Les modalités de la vente et de l'après-vente

C'est ce à quoi on pense en premier : le prix de vente mais aussi les modalités de paiement (un crédit-vendeur est-il envisageable ?). Les négociations peuvent également concerner les dédommagements possibles (garantie d'actif et de passif), le processus de transmission pendant l'année en cours, le rachat des comptes-courants d'associés, les modalités d'évaluation des stocks au jour de la reprise, le niveau de trésorerie, les conditions du maintien de membres de la famille du cédant, les modalités de votre accompagnement par le vendeur ainsi que les clauses suspensives, les clauses résolutoires...

 

Les ajustements que doit faire le cédant avant la cession ou certaines demandes des repreneurs

Ce sont toutes les choses relevées au cours des diagnostics et qui ont donné lieu à un accord entre le cédant et vous-même. Par exemple, la mise en conformité par rapport à telle réglementation, la résolution de tel problème identifié lors des diagnostics, la liquidation de stocks inutiles, les modalités de départ de certains collaborateurs...

 

Les conséquences de la gestion du cédant

Vous ne devez pas subir après le rachat de l'entreprise de conséquences négatives d'actes de gestion du cédant avant la vente de l'entreprise. Ces points seront formalisés dans les garanties d'actif et de passif.

 

 

Trucs et astuces de la CCi

  • Un point important à ne pas oublier : comment affecter le résultat de l'exercice en cours ?
  • Soyez bien clair sur les éléments chiffrés : vous devez avoir réfléchi aux seuils en dessous ou au-dessus desquels vous ne souhaitez pas aller. Ceci concerne non seulement le prix d'achat mais aussi des éléments relatifs aux stocks, au niveau de la trésorerie...

Soyez zen !

Ne brusquez pas le cédant. Tant que l'acte de vente n'est pas signé, c'est lui qui a la main. A tout moment, il peut décider de faire marche arrière, y compris le jour des la signature de l'acte. Cela s'est vu !


Vous n'avez pas les mêmes objectifs, mais vous devez trouver un terrain d'entente. Mettez tous les atouts de votre côté !

Vu sur le web

La relation cédant-repreneur dans les petites entreprises (Alain Tourdjman, Directeur des Etudes économiques et de la Prospective du groupe BPCE) :

 

 

 

Contenus mis à jour le 28-04-2015

 

 

Fixer les bases de la discussion

 

Pour favoriser la progression de la négociation, n'hésitez pas à conclure des accords bilatéraux concernant :

- L'exclusivité de négociation : le cédant s'engage à ne pas négocier avec d'autres acquéreurs potentiels.
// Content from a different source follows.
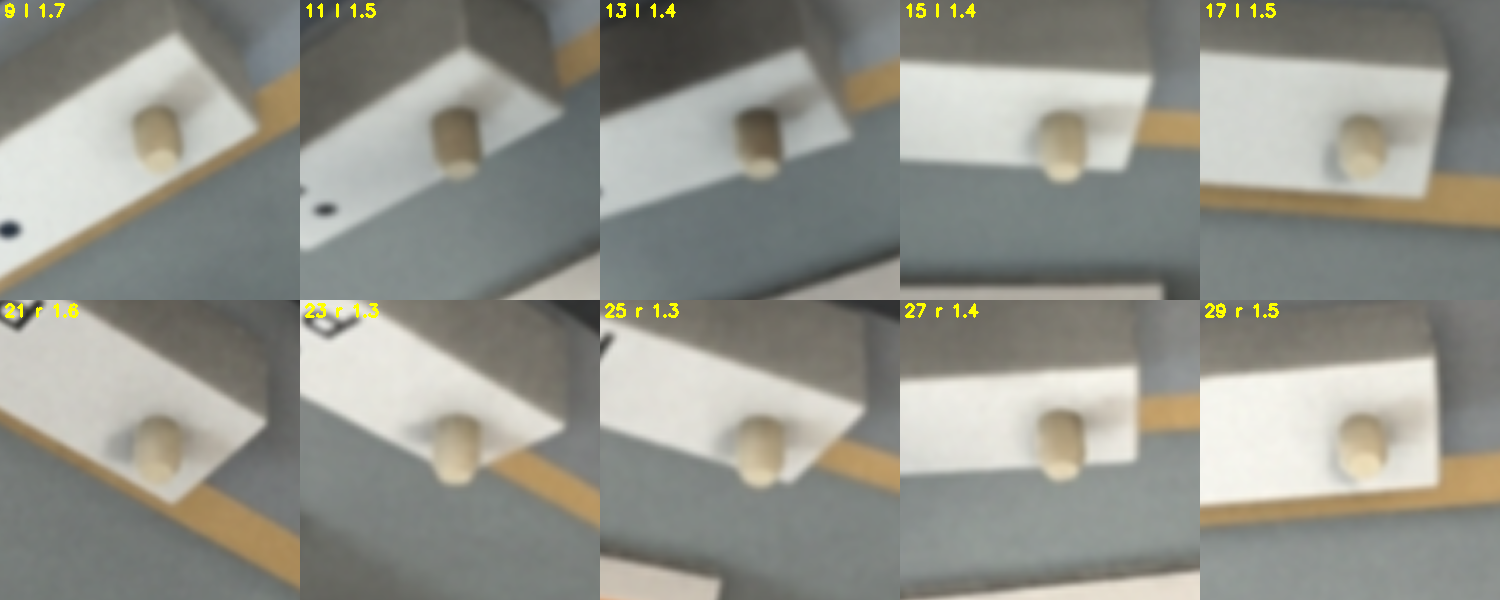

- La confidentialité : le repreneur potentiel s'engage à ne pas divulguer les informations communiquées.

- La possibilité de rompre la négociation. Sauf exceptions, les deux parties sont libres de ne pas poursuivre les négociations, quel que soit l'état d'avancement. Conservez tous les courriers et documents échangés pendant la négociation. Cela pourra vous éviter, en cas de rupture des négociations, que votre responsabilité ne soit engagée pour rupture abusive.

- L'acte systématique des décisions prises : cela évitera de revenir en arrière.

- La transparence : posez tout ce que vous avez vu ou entendu sur la table, posez toutes les questions.